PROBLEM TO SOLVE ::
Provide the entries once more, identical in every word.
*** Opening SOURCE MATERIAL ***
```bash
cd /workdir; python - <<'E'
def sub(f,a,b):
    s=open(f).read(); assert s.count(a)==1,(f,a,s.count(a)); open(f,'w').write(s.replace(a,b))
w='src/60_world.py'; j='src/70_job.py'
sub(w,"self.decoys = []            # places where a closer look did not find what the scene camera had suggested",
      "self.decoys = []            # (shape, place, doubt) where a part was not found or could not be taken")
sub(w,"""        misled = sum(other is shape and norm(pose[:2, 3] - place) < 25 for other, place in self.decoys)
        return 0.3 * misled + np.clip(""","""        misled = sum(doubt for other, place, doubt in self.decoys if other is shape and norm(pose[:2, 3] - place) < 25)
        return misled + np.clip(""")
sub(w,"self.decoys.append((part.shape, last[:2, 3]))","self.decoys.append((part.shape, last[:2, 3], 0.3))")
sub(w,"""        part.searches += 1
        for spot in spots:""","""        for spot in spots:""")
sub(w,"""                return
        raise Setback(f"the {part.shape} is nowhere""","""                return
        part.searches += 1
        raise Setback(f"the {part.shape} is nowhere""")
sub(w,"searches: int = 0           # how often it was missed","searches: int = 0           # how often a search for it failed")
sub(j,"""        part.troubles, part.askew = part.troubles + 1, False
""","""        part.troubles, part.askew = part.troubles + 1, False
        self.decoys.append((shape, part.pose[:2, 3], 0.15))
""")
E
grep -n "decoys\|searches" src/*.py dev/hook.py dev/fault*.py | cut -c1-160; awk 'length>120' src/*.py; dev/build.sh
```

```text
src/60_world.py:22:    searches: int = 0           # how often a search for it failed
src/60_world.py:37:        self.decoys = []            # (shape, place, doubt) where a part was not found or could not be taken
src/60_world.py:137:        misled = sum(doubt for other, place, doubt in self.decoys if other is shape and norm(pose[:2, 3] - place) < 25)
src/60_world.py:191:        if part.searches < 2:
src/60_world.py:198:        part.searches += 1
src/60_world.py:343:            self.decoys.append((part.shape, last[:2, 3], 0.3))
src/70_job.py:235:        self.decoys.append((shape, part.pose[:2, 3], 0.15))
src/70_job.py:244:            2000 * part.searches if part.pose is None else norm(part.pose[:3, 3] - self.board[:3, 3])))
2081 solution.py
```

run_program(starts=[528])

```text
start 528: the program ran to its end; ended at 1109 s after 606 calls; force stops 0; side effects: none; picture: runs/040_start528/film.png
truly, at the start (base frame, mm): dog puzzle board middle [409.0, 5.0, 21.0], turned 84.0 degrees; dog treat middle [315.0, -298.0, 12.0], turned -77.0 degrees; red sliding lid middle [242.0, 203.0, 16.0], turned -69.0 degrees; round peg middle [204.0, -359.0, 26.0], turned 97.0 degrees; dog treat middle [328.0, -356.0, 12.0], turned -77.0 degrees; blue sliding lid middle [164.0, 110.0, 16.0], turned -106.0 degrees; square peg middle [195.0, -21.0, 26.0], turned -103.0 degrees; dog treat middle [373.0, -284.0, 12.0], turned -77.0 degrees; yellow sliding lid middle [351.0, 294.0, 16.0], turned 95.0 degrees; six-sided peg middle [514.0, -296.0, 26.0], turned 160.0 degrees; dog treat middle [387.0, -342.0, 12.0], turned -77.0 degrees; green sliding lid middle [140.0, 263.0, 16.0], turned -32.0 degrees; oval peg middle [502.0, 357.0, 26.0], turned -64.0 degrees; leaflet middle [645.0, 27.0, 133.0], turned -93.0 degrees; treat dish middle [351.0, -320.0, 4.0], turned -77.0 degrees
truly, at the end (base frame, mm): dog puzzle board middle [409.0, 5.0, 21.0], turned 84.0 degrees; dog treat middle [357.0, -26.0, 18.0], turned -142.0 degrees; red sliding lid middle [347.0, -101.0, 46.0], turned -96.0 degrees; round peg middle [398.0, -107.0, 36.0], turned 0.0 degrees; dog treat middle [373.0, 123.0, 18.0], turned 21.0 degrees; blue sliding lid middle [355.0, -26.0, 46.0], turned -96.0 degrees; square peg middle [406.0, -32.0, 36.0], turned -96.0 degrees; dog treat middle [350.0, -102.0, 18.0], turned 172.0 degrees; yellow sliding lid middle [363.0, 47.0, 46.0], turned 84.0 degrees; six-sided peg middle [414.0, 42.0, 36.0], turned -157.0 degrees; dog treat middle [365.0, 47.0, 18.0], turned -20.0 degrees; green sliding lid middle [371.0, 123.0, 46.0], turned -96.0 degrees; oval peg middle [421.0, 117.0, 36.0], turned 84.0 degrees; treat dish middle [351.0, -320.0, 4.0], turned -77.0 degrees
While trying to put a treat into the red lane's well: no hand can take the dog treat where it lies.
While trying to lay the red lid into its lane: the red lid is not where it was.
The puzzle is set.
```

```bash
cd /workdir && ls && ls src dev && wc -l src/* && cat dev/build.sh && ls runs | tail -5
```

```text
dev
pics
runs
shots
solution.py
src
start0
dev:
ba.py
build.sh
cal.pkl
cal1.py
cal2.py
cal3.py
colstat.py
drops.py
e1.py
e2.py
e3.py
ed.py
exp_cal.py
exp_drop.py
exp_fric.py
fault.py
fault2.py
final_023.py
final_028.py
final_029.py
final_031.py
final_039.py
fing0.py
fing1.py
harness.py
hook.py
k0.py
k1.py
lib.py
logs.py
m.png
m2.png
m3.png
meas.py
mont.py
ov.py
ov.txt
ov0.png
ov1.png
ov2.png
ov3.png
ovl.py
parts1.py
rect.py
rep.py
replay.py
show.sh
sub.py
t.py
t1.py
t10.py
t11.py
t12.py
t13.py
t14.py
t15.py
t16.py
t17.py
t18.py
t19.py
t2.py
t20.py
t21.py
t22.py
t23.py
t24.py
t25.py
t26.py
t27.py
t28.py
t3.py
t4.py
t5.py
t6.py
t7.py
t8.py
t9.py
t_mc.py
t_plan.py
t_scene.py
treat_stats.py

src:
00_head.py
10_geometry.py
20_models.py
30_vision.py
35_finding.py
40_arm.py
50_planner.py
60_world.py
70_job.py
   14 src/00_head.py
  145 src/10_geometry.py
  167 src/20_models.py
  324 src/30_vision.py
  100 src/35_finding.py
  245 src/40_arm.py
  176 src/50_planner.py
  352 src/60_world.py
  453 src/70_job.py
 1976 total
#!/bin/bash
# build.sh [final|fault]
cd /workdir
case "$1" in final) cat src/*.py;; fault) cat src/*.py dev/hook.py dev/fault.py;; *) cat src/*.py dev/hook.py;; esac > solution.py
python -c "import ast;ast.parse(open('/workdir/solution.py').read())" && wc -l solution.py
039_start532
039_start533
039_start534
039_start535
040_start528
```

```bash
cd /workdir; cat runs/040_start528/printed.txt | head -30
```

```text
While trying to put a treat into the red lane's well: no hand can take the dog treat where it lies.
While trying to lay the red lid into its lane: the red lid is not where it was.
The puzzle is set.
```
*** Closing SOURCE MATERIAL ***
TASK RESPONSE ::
```bash
cd /workdir; python - <<'E'
def sub(f,a,b):
    s=open(f).read(); assert s.count(a)==1,(f,a,s.count(a)); open(f,'w').write(s.replace(a,b))
w='src/60_world.py'; j='src/70_job.py'
sub(w,"self.decoys = []            # places where a closer look did not find what the scene camera had suggested",
      "self.decoys = []            # (shape, place, doubt) where a part was not found or could not be taken")
sub(w,"""        misled = sum(other is shape and norm(pose[:2, 3] - place) < 25 for other, place in self.decoys)
        return 0.3 * misled + np.clip(""","""        misled = sum(doubt for other, place, doubt in self.decoys if other is shape and norm(pose[:2, 3] - place) < 25)
        return misled + np.clip(""")
sub(w,"self.decoys.append((part.shape, last[:2, 3]))","self.decoys.append((part.shape, last[:2, 3], 0.3))")
sub(w,"""        part.searches += 1
        for spot in spots:""","""        for spot in spots:""")
sub(w,"""                return
        raise Setback(f"the {part.shape} is nowhere""","""                return
        part.searches += 1
        raise Setback(f"the {part.shape} is nowhere""")
sub(w,"searches: int = 0           # how often it was missed","searches: int = 0           # how often a search for it failed")
sub(j,"""        part.troubles, part.askew = part.troubles + 1, False
""","""        part.troubles, part.askew = part.troubles + 1, False
        self.decoys.append((shape, part.pose[:2, 3], 0.15))
""")
E
grep -n "decoys\|searches" src/*.py dev/hook.py dev/fault*.py | cut -c1-160; awk 'length>120' src/*.py; dev/build.sh
```

```text
src/60_world.py:22:    searches: int = 0           # how often a search for it failed
src/60_world.py:37:        self.decoys = []            # (shape, place, doubt) where a part was not found or could not be taken
src/60_world.py:137:        misled = sum(doubt for other, place, doubt in self.decoys if other is shape and norm(pose[:2, 3] - place) < 25)
src/60_world.py:191:        if part.searches < 2:
src/60_world.py:198:        part.searches += 1
src/60_world.py:343:            self.decoys.append((part.shape, last[:2, 3], 0.3))
src/70_job.py:235:        self.decoys.append((shape, part.pose[:2, 3], 0.15))
src/70_job.py:244:            2000 * part.searches if part.pose is None else norm(part.pose[:3, 3] - self.board[:3, 3])))
2081 solution.py
```

run_program(starts=[528])

```text
start 528: the program ran to its end; ended at 1109 s after 606 calls; force stops 0; side effects: none; picture: runs/040_start528/film.png
truly, at the start (base frame, mm): dog puzzle board middle [409.0, 5.0, 21.0], turned 84.0 degrees; dog treat middle [315.0, -298.0, 12.0], turned -77.0 degrees; red sliding lid middle [242.0, 203.0, 16.0], turned -69.0 degrees; round peg middle [204.0, -359.0, 26.0], turned 97.0 degrees; dog treat middle [328.0, -356.0, 12.0], turned -77.0 degrees; blue sliding lid middle [164.0, 110.0, 16.0], turned -106.0 degrees; square peg middle [195.0, -21.0, 26.0], turned -103.0 degrees; dog treat middle [373.0, -284.0, 12.0], turned -77.0 degrees; yellow sliding lid middle [351.0, 294.0, 16.0], turned 95.0 degrees; six-sided peg middle [514.0, -296.0, 26.0], turned 160.0 degrees; dog treat middle [387.0, -342.0, 12.0], turned -77.0 degrees; green sliding lid middle [140.0, 263.0, 16.0], turned -32.0 degrees; oval peg middle [502.0, 357.0, 26.0], turned -64.0 degrees; leaflet middle [645.0, 27.0, 133.0], turned -93.0 degrees; treat dish middle [351.0, -320.0, 4.0], turned -77.0 degrees
truly, at the end (base frame, mm): dog puzzle board middle [409.0, 5.0, 21.0], turned 84.0 degrees; dog treat middle [357.0, -26.0, 18.0], turned -142.0 degrees; red sliding lid middle [347.0, -101.0, 46.0], turned -96.0 degrees; round peg middle [398.0, -107.0, 36.0], turned 0.0 degrees; dog treat middle [373.0, 123.0, 18.0], turned 21.0 degrees; blue sliding lid middle [355.0, -26.0, 46.0], turned -96.0 degrees; square peg middle [406.0, -32.0, 36.0], turned -96.0 degrees; dog treat middle [350.0, -102.0, 18.0], turned 172.0 degrees; yellow sliding lid middle [363.0, 47.0, 46.0], turned 84.0 degrees; six-sided peg middle [414.0, 42.0, 36.0], turned -157.0 degrees; dog treat middle [365.0, 47.0, 18.0], turned -20.0 degrees; green sliding lid middle [371.0, 123.0, 46.0], turned -96.0 degrees; oval peg middle [421.0, 117.0, 36.0], turned 84.0 degrees; treat dish middle [351.0, -320.0, 4.0], turned -77.0 degrees
While trying to put a treat into the red lane's well: no hand can take the dog treat where it lies.
While trying to lay the red lid into its lane: the red lid is not where it was.
The puzzle is set.
```

```bash
cd /workdir && ls && ls src dev && wc -l src/* && cat dev/build.sh && ls runs | tail -5
```

```text
dev
pics
runs
shots
solution.py
src
start0
dev:
ba.py
build.sh
cal.pkl
cal1.py
cal2.py
cal3.py
colstat.py
drops.py
e1.py
e2.py
e3.py
ed.py
exp_cal.py
exp_drop.py
exp_fric.py
fault.py
fault2.py
final_023.py
final_028.py
final_029.py
final_031.py
final_039.py
fing0.py
fing1.py
harness.py
hook.py
k0.py
k1.py
lib.py
logs.py
m.png
m2.png
m3.png
meas.py
mont.py
ov.py
ov.txt
ov0.png
ov1.png
ov2.png
ov3.png
ovl.py
parts1.py
rect.py
rep.py
replay.py
show.sh
sub.py
t.py
t1.py
t10.py
t11.py
t12.py
t13.py
t14.py
t15.py
t16.py
t17.py
t18.py
t19.py
t2.py
t20.py
t21.py
t22.py
t23.py
t24.py
t25.py
t26.py
t27.py
t28.py
t3.py
t4.py
t5.py
t6.py
t7.py
t8.py
t9.py
t_mc.py
t_plan.py
t_scene.py
treat_stats.py

src:
00_head.py
10_geometry.py
20_models.py
30_vision.py
35_finding.py
40_arm.py
50_planner.py
60_world.py
70_job.py
   14 src/00_head.py
  145 src/10_geometry.py
  167 src/20_models.py
  324 src/30_vision.py
  100 src/35_finding.py
  245 src/40_arm.py
  176 src/50_planner.py
  352 src/60_world.py
  453 src/70_job.py
 1976 total
#!/bin/bash
# build.sh [final|fault]
cd /workdir
case "$1" in final) cat src/*.py;; fault) cat src/*.py dev/hook.py dev/fault.py;; *) cat src/*.py dev/hook.py;; esac > solution.py
python -c "import ast;ast.parse(open('/workdir/solution.py').read())" && wc -l solution.py
039_start532
039_start533
039_start534
039_start535
040_start528
```

```bash
cd /workdir; cat runs/040_start528/printed.txt | head -30
```

```text
While trying to put a treat into the red lane's well: no hand can take the dog treat where it lies.
While trying to lay the red lid into its lane: the red lid is not where it was.
The puzzle is set.
```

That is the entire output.